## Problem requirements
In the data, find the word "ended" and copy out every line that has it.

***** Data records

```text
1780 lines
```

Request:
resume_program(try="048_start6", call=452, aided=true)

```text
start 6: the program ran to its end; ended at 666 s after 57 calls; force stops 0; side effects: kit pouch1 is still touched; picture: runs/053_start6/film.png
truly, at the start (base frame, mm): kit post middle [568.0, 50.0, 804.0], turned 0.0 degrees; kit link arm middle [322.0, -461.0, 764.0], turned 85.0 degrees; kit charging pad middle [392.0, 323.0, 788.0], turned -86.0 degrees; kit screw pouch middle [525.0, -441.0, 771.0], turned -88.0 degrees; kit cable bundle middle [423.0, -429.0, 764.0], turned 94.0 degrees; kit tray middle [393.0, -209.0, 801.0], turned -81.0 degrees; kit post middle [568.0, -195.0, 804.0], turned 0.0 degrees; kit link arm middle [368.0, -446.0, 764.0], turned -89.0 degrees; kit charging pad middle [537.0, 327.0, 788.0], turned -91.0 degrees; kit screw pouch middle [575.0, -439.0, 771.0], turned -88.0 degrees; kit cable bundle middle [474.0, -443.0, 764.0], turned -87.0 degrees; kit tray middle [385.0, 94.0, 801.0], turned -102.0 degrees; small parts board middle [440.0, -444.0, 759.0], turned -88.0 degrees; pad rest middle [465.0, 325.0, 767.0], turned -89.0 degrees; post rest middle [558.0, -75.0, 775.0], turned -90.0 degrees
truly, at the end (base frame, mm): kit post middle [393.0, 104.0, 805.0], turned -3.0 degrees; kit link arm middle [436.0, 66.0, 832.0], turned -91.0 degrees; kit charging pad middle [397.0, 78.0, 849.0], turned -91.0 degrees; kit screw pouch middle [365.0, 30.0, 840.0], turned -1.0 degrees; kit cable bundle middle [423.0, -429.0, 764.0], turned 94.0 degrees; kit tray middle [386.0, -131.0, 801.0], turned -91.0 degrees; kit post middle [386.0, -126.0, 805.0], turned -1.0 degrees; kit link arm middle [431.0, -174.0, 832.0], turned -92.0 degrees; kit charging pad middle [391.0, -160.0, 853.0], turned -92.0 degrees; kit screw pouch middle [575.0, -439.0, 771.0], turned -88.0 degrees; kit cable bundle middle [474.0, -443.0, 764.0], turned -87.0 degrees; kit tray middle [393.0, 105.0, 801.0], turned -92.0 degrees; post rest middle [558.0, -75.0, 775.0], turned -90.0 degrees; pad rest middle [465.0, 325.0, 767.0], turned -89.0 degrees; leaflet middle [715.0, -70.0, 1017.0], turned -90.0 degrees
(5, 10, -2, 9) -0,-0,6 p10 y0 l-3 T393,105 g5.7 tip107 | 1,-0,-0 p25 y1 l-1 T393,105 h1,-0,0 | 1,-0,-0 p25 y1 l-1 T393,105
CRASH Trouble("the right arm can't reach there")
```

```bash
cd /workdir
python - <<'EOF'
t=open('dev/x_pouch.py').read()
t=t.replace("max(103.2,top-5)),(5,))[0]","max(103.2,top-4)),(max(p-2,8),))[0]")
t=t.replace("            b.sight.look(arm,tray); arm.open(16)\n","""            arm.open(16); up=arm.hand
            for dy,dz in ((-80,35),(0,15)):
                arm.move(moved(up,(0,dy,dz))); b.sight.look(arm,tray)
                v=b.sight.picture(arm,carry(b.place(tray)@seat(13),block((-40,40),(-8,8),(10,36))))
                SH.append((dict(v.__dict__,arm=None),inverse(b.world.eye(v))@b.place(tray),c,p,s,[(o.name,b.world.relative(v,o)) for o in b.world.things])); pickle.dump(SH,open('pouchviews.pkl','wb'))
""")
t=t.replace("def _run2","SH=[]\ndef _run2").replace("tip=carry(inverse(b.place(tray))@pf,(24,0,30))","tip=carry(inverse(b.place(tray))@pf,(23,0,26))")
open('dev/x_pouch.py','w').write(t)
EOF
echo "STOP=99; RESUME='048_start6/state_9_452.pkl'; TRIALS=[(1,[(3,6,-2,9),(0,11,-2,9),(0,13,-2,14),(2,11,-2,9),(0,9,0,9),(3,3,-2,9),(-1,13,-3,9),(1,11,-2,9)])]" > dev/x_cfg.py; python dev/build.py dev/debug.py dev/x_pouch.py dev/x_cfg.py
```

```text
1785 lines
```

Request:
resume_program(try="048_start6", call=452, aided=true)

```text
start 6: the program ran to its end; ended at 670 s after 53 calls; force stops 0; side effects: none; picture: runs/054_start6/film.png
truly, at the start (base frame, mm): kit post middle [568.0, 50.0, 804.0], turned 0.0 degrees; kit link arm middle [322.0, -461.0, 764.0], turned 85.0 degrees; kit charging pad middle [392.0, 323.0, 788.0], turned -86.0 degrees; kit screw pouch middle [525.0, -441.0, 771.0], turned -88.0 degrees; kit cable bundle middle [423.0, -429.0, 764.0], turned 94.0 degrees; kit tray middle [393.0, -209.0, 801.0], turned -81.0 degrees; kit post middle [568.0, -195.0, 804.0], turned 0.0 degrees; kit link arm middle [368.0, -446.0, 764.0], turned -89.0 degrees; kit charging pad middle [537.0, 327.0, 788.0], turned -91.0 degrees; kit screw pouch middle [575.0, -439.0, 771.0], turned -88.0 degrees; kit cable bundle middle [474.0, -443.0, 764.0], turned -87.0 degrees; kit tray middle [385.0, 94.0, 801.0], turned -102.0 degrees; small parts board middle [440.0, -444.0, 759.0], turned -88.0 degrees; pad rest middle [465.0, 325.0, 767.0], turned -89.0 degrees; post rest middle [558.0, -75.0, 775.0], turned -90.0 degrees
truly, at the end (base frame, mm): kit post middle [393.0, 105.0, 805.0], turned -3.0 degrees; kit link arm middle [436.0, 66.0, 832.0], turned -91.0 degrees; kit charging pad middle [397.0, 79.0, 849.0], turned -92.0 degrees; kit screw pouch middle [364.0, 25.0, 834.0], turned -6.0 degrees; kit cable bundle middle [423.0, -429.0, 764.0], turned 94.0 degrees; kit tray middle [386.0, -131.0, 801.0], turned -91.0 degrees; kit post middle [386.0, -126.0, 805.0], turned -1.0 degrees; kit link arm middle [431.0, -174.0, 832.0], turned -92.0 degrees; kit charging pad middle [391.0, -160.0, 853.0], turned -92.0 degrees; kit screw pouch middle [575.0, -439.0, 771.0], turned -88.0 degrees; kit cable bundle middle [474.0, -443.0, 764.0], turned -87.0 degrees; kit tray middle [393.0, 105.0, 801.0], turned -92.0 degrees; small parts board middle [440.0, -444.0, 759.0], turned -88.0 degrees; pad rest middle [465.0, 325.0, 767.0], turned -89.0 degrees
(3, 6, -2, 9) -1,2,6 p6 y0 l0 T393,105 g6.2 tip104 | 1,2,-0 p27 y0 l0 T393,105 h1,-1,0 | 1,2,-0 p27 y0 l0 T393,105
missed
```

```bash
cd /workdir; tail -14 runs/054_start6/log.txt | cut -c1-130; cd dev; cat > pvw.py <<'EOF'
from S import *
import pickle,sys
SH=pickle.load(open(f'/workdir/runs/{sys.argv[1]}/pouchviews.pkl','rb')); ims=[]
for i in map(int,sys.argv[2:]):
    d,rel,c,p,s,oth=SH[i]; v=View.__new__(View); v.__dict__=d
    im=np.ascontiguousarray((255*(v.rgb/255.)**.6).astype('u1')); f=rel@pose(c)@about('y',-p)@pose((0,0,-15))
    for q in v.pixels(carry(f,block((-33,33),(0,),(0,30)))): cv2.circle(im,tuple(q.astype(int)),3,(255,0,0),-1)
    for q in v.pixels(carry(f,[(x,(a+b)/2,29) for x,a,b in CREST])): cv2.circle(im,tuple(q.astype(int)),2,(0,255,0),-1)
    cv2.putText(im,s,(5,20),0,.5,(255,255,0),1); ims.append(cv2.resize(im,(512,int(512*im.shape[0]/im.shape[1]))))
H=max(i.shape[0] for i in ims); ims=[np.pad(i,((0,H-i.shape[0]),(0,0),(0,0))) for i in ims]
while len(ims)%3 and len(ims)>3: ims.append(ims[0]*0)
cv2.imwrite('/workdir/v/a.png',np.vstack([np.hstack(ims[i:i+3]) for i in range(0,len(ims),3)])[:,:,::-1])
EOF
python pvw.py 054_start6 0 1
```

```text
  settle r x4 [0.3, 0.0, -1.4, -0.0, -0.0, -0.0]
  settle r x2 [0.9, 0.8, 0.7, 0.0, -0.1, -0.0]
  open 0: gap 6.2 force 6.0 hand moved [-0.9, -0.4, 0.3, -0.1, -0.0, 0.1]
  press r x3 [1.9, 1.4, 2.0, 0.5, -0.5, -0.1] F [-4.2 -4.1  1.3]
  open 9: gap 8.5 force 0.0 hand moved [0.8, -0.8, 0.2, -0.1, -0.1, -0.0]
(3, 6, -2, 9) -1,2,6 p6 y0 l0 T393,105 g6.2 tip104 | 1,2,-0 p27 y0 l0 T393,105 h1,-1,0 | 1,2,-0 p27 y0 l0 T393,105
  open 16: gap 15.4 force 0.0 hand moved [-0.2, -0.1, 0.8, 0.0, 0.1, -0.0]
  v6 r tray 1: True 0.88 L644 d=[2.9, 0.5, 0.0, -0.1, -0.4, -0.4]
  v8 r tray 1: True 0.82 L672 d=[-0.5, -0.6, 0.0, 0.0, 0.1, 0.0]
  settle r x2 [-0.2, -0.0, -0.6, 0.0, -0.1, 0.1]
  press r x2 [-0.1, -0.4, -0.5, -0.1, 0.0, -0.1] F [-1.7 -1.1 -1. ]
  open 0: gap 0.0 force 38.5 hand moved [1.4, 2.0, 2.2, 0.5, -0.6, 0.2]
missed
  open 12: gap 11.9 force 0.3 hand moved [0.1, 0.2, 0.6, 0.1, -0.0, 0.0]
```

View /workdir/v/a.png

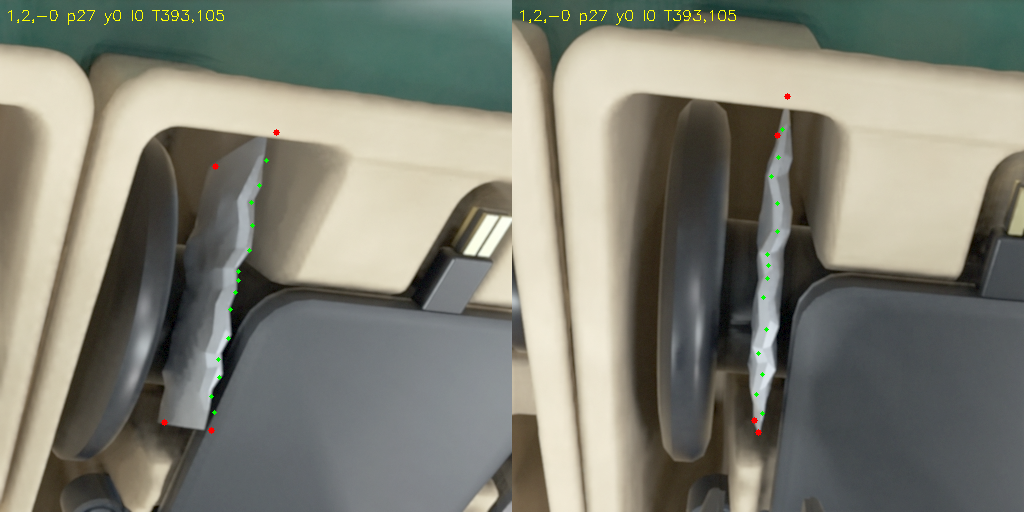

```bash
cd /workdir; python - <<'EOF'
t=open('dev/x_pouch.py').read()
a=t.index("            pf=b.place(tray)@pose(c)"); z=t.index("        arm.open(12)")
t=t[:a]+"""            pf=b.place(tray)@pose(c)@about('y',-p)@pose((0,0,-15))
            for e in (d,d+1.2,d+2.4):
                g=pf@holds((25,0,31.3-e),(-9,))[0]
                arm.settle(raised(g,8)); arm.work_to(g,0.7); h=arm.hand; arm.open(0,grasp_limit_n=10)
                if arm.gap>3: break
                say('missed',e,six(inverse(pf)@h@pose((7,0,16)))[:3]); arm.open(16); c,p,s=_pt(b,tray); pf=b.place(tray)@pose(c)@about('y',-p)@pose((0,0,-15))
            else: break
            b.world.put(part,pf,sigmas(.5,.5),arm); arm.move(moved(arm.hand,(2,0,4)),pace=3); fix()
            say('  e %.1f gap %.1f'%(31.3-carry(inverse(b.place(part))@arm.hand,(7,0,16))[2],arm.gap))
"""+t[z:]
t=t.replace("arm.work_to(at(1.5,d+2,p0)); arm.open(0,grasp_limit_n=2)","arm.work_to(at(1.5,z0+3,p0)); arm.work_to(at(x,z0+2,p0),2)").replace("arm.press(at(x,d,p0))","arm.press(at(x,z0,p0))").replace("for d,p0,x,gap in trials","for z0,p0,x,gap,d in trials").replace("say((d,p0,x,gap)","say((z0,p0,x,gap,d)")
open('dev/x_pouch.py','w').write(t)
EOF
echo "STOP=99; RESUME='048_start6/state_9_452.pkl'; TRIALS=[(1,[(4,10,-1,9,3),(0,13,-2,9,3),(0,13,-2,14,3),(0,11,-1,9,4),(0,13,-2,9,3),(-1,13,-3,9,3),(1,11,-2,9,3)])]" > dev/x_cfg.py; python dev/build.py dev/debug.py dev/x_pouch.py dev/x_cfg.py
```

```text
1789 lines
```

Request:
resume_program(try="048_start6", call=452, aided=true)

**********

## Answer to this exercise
start 6: the program ran to its end; ended at 666 s after 57 calls; force stops 0; side effects: kit pouch1 is still touched; picture: runs/053_start6/film.png
start 6: the program ran to its end; ended at 670 s after 53 calls; force stops 0; side effects: none; picture: runs/054_start6/film.png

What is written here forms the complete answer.